Vida
La vida tenía muchos giros, la vida era un asco, la vida no valía pena. Sin trabajo por más de seis meses, su esposa lo había abandonado y con ella sus hijos. La botella de alcohol que llevaba en sus manos por un momento no le parecía pesada, aún sin abrir su contenido era más tentador que nunca. Apenas si estaba viviendo con el poco dinero que le quedaba, pero la pena y la amargura era demasiadas para una sola persona. Al menos esta noche, aunque fuera solo una noche, quería olvidar. Ya no estaba seguro que si lo que experimentaba podía ser llamado vida.
La noche no podía ser más oscura, giro distraídamente tomando un callejón. El barrio era peligroso, pandillas y sucesos extraños ocurrían a cada instante, cada mañana una familia sufría una perdida, toda noche se sufría una perdida. Con una sonrisa socarrona pensó que tal vez no sería tan malo si esta vez era él quien fuera la perdida.
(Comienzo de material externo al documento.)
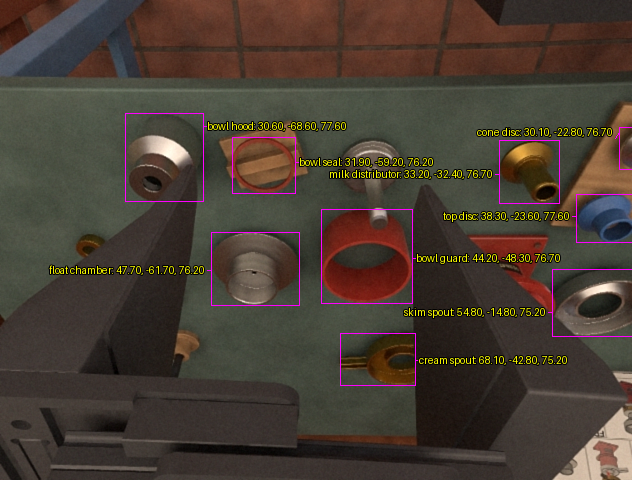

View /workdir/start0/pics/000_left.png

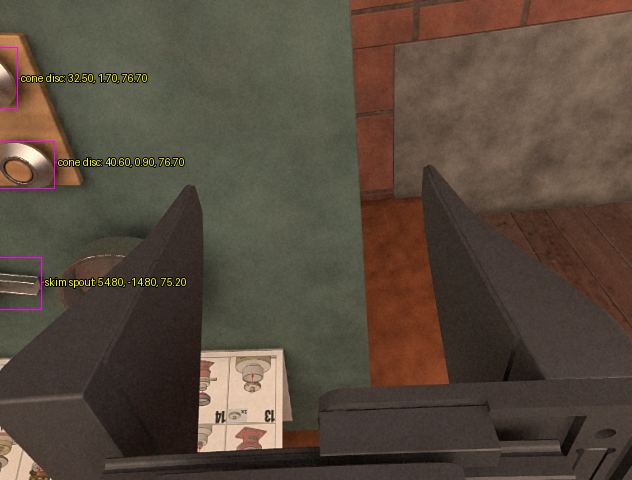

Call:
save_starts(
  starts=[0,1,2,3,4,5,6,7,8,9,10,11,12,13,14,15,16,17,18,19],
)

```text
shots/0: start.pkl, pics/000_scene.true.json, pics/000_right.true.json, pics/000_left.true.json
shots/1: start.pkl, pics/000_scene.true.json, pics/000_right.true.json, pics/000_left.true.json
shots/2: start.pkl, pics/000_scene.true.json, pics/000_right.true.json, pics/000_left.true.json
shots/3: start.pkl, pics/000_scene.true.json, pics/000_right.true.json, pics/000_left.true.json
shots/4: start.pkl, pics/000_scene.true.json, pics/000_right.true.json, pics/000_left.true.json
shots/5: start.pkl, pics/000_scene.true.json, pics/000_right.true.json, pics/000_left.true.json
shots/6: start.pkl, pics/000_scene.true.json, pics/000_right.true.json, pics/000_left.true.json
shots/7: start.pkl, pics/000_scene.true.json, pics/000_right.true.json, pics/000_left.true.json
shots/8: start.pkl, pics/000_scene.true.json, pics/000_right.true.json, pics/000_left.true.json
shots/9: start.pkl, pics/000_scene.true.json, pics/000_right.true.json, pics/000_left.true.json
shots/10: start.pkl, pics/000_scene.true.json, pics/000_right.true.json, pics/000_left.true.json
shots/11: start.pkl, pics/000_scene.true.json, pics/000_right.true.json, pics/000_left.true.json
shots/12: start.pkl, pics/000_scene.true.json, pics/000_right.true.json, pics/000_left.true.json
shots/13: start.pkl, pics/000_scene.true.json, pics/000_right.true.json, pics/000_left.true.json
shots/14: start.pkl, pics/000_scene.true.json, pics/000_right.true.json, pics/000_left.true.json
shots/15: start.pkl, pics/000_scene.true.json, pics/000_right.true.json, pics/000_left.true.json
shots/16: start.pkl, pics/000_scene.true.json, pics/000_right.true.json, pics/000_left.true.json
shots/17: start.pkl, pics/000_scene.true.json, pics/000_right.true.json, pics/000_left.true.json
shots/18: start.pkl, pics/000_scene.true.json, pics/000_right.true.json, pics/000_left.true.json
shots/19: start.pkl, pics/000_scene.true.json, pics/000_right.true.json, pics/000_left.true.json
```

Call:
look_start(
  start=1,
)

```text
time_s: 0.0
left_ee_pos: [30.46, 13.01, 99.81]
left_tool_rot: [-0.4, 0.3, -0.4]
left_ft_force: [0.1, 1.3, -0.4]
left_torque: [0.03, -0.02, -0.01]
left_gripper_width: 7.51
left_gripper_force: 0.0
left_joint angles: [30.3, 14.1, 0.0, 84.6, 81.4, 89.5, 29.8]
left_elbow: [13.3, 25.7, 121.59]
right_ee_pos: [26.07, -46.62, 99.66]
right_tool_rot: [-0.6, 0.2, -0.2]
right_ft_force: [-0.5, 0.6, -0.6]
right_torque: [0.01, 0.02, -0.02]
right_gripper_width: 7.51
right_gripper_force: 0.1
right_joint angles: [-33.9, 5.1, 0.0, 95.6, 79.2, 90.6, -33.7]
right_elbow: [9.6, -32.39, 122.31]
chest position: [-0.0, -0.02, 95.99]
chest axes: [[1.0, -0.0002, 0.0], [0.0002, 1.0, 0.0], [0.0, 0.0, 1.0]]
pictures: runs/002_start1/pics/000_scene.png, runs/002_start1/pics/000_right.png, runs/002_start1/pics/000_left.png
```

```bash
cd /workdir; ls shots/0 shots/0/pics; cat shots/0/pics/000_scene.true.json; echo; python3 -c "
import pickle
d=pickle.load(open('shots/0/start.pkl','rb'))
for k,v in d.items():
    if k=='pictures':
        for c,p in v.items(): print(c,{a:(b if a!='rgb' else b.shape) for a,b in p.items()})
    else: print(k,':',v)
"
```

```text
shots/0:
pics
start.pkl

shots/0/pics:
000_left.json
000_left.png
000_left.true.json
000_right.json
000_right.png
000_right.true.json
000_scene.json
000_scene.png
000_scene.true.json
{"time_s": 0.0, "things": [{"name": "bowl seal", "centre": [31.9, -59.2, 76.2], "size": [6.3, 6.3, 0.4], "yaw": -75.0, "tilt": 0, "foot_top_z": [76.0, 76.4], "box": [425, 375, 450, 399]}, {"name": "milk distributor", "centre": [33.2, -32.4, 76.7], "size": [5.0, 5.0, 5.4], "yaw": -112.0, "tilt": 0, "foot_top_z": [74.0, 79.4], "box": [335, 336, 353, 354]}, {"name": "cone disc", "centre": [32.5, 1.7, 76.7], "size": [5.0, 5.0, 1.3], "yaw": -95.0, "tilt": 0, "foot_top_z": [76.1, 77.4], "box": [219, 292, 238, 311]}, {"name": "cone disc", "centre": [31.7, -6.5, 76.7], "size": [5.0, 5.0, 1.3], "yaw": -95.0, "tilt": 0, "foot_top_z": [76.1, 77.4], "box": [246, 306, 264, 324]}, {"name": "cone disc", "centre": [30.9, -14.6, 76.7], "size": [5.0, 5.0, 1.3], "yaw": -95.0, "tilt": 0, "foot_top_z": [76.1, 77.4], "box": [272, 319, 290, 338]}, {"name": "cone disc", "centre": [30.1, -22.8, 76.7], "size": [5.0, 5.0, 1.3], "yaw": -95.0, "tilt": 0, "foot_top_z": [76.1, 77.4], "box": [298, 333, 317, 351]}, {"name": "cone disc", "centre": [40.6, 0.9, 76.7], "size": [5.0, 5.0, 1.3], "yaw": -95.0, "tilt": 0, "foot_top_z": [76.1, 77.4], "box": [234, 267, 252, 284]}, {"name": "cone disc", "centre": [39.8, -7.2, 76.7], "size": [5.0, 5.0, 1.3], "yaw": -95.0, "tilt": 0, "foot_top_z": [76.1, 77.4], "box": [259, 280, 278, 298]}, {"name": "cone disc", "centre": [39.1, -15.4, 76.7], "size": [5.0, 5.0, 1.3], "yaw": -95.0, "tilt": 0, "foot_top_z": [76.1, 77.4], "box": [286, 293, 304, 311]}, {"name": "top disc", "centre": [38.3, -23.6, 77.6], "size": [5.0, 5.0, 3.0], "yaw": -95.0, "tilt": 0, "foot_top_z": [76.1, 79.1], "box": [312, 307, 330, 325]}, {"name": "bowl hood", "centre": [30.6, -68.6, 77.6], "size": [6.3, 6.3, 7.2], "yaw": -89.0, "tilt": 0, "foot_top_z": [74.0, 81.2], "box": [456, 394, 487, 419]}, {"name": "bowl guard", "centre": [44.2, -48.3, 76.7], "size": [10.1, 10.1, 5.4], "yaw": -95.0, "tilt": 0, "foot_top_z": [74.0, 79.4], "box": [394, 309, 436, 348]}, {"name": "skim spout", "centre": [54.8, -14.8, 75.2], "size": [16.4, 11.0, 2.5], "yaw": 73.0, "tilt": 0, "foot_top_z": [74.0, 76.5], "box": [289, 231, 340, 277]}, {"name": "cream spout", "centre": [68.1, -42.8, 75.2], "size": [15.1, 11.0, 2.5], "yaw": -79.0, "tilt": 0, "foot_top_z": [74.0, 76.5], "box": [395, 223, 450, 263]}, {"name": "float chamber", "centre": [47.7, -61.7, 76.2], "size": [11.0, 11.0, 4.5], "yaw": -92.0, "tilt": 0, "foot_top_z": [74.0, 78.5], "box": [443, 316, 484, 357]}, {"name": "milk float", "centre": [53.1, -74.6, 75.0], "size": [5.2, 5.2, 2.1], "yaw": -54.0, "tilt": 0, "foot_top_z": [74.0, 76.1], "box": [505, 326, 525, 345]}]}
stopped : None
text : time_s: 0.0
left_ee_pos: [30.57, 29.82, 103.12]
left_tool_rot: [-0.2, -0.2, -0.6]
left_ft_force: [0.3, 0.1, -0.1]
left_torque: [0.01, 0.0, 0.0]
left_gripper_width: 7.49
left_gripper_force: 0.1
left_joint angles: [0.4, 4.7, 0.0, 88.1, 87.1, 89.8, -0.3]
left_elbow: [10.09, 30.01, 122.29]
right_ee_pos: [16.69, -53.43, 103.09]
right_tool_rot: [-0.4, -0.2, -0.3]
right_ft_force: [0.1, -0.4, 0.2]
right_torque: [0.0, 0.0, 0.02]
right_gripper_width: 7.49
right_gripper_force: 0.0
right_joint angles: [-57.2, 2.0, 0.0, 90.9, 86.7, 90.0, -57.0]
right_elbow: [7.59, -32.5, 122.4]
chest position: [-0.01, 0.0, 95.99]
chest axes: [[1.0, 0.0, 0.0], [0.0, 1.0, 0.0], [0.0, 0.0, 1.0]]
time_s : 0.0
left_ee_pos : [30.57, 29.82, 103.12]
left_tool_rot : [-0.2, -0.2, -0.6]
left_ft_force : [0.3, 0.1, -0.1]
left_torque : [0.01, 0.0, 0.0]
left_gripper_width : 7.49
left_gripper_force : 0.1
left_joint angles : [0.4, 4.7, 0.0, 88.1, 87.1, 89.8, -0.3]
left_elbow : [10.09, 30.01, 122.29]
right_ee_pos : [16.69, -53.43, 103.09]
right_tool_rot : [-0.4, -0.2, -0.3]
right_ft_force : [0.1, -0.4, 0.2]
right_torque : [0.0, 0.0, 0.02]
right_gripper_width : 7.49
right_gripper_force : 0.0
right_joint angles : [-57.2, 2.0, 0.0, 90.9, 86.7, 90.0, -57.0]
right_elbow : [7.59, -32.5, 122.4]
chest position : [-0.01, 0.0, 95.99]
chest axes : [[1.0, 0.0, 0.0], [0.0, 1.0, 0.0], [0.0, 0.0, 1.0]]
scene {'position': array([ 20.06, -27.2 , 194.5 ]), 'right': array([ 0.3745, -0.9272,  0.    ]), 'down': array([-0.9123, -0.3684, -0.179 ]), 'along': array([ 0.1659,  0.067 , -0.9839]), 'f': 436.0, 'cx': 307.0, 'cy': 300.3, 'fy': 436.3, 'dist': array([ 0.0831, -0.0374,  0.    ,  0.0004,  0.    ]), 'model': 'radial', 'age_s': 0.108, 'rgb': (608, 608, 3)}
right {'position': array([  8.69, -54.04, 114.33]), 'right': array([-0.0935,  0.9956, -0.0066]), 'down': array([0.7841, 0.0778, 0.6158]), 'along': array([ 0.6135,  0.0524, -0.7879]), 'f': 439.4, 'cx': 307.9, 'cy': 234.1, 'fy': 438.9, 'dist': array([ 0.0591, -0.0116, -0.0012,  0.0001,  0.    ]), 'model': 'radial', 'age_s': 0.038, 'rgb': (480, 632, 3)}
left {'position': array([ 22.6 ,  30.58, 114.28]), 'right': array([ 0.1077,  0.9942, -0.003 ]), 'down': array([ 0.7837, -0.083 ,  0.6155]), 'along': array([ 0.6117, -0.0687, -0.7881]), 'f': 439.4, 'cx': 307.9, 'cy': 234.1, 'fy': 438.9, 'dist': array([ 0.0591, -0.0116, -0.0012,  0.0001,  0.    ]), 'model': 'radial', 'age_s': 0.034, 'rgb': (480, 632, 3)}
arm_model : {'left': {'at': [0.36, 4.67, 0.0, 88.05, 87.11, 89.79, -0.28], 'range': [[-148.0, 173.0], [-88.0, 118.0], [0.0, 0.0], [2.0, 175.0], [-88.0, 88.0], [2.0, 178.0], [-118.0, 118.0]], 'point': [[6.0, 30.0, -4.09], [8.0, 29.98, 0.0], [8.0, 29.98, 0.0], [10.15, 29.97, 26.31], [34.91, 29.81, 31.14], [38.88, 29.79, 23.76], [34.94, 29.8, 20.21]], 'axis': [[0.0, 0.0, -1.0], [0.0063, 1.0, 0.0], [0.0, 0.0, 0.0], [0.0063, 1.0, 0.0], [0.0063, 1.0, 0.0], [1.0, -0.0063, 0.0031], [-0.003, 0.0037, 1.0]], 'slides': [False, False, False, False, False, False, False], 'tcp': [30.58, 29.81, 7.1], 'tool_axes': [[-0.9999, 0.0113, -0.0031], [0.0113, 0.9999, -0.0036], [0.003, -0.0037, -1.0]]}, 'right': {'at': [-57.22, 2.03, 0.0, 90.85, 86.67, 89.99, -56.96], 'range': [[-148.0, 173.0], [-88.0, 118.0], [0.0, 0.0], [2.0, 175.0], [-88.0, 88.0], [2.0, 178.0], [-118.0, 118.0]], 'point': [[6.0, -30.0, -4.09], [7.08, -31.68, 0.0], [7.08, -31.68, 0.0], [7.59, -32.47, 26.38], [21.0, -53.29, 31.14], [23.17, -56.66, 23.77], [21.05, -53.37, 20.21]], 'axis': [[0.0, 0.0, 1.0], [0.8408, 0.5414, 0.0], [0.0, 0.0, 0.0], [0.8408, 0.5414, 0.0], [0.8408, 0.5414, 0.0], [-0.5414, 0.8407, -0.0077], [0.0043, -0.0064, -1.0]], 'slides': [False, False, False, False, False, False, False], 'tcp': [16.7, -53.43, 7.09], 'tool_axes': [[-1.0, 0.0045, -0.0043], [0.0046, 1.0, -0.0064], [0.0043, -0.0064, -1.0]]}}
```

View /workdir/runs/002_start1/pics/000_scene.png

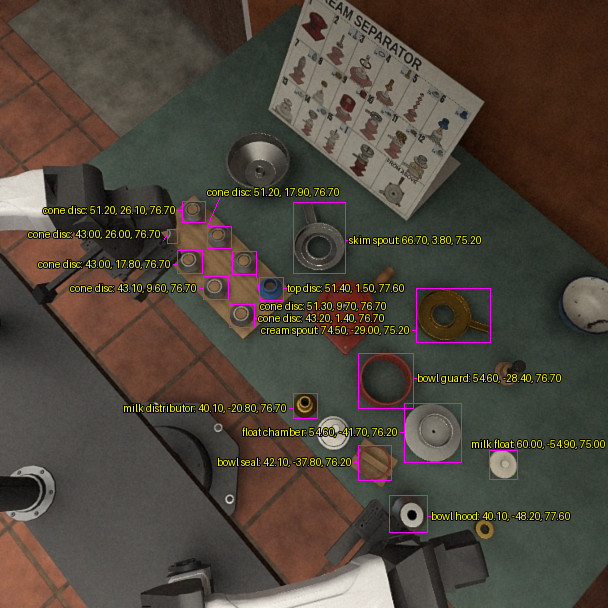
Salio del callejón, una pequeña parte de sí maldiciendo que nada hubiera pasado, otra parte dándole las gracias a un Dios que hace tiempo abandonó; y en ese instante la explosión lo aturdido y la botella rodó.
Gritos tanto de dolor como de rabia, vidrio roto, sus aturdidos sentidos fueron atacados por la súbita conmoción. Frente a él una banda imposible de no reconocer peleaba contra unas sombras ágiles y tenebrosas en la nube de polvo espesa. Se apoyo sobre sus manos; el terror había invadido su corazón, amenazando con estrangularlo y gateo, lo más lejos que pudiera, lo más desapercibido que pudiera. Un disparó, una bala, una sombra frente a él, un gritó para se alejará y un par de katanas. Tras un basurero noto su brazo sangrante, su chaqueta rápidamente se teñía de rojo. Los gritos, los disparos y uno, dos… más cuerpos, sin vida iban acumulándose en el piso.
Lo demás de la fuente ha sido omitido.